The invention of carbon nanotubes [1] attracted researchers and manufacturers to the use of this substance in highly accurate studies and industries. A new revolution has begun in all the fields of the industry due to the properties of new nanomaterials. Studying these properties in labs is highly expensive and complicated because of the strict conditions of the purity of the material, air, tools, and everything related to this process. Consequently, a new role in mathematics was initiated, concerning the study of such properties with low costs.

Mathematical researchers started to use different theories to describe beams. Beams have been studied in accordance with the Euler–Bernoulli [2,3,4,5,6], Timoshenko [7,8,9], Reddy [8,10], and Levinson beam theories [10].

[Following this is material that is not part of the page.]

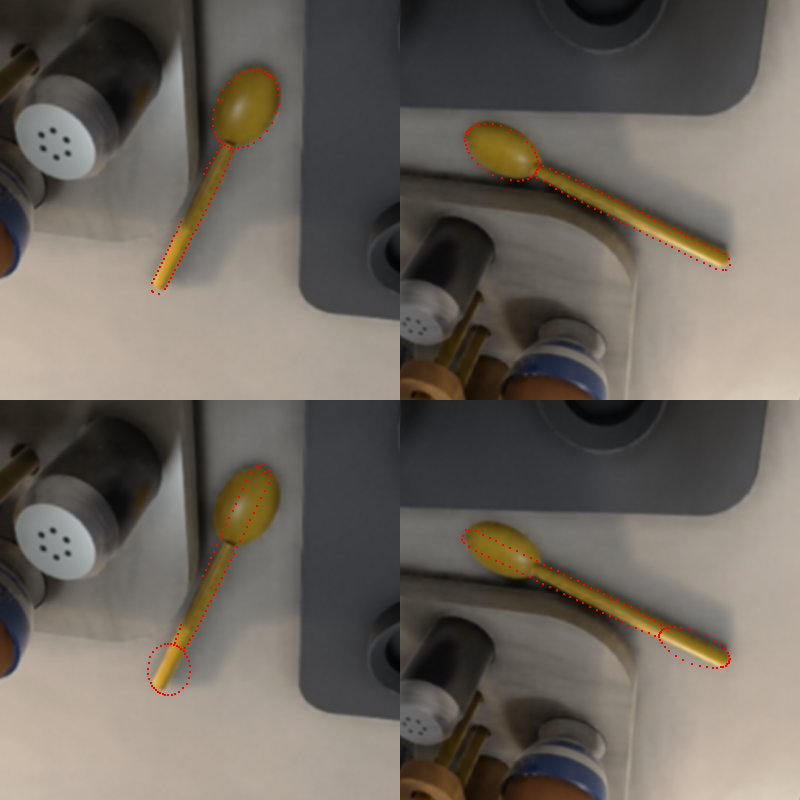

The fourth-order ordinary differential equations in the Euler–Bernoulli theorem, which is not normally combined with linear analysis, are now conjugated and must be overcome to obtain an acceptable mathematical solution of the axial deformation and the transverse rotation of thin beams. The axial force that can be produced inside the beam tries to firm up the beam when it deforms.

In old-fashioned classical continuum mechanics studying beams, the stress at a point depends on the strains for the same point. Poor results have appeared after applying those methods to nanobeams because of the attraction forces between molecules and crystals. This phenomenon is called the size effect. The mathematical process of analyzing nanostructures is divided into three main types. The first of them is atomistic modeling [11]. The second and most used method is that of modern continuum mechanics. Finally, the last one is a mixture of atomistic and continuum mechanics. The highly accurate results of continuum models can be found in improved elasticity theories such as Eringen’s nonlocal elasticity theory. Refs. [12,13] are the most common examples in this field. Ref. [12] assumed that a point’s stress depends on deformations of the whole continuum.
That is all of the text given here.